XSurgent - 5 months ago 28

Java Question

Background: I have the following code which calculates the Gaussian Function as a sum of an infinite series.

The Gaussian Function, at it's simplest form is e^-(x^2).

This can be calculated as the sum of an infinite series, using the Taylor Series expansion.

Therefore, e^-(x^2) = 1 - (x^2) + (x^4)/2! - (x^6)/3! ....

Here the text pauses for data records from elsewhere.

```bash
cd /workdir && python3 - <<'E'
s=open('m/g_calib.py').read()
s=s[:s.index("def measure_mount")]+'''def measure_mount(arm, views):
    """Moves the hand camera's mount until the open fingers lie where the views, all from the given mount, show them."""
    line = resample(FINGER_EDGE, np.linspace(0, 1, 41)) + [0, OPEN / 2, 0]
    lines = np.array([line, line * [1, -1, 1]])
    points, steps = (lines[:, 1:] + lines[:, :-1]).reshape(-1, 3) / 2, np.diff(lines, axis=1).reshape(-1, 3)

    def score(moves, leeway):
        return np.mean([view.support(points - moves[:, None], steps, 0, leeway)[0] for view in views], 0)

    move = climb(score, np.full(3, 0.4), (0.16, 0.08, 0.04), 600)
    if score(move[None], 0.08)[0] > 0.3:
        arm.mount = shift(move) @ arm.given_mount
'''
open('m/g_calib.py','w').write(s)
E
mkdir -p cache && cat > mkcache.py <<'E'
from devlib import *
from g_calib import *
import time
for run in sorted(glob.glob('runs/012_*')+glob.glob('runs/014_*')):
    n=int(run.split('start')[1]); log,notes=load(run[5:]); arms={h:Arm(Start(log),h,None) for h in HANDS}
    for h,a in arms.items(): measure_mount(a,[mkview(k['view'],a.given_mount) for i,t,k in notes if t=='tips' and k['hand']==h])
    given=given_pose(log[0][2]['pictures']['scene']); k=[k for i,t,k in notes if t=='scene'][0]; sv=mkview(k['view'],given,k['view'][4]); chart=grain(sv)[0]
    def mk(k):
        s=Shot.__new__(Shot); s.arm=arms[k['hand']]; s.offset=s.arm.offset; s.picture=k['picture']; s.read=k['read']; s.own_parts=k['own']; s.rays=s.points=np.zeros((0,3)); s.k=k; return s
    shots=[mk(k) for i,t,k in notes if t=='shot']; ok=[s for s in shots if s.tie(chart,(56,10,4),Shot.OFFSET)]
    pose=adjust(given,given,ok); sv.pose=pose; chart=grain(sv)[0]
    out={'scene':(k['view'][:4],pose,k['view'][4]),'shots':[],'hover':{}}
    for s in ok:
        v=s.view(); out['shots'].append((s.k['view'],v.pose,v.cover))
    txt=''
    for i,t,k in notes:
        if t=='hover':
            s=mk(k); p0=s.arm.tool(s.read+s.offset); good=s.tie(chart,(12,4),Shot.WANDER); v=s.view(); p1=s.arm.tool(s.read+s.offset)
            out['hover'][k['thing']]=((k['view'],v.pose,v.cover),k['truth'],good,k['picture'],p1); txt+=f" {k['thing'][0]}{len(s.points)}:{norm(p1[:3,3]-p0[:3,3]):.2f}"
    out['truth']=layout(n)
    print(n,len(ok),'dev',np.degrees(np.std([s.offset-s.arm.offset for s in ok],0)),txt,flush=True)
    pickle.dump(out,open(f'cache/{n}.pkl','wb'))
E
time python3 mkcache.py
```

`public static double expSeries (double x, int n){`

double result = 0.0, x0 = 1.0, x1;

result+= x0;

for (int i=1; i<=n; i++){

x1 = x0 * ((x*x)/i);

if (i%2 == 0){

result += x1;

} else {

result -= x1;

}

x0 = x1;

}

return result;

}

As a comparison, I use

`Math.exp(-(x*x))`

The function seems to work for low values of

`x`

x=1; n=10

Result : 0.3678794642857144

Math.exp: 0.36787944117144233

x=1; n=100

Result : 0.36787944117144245

Math.exp: 0.36787944117144233

x=2; n=100

Result : 0.018315638888733953

Math.exp: 0.01831563888873418

x=3; n=100

Result : 1.234098038990534E-4

Math.exp: 1.2340980408667956E-4

x=4; n=100

Result : 1.1247503313371918E-7

Math.exp: 1.1253517471925912E-7

x=5; n=100

Result : 8.181278981021932E-7

Math.exp: 1.3887943864964021E-11

x=6; n=100

Result : -0.03197975209642004

Math.exp: 2.319522830243569E-16

x=7; n=100

Result : 3.6698962220692825E10

Math.exp: 5.242885663363464E-22

What am I missing here?

Answer

Your algorithm looks fine and you are probably hitting the limits of double precision.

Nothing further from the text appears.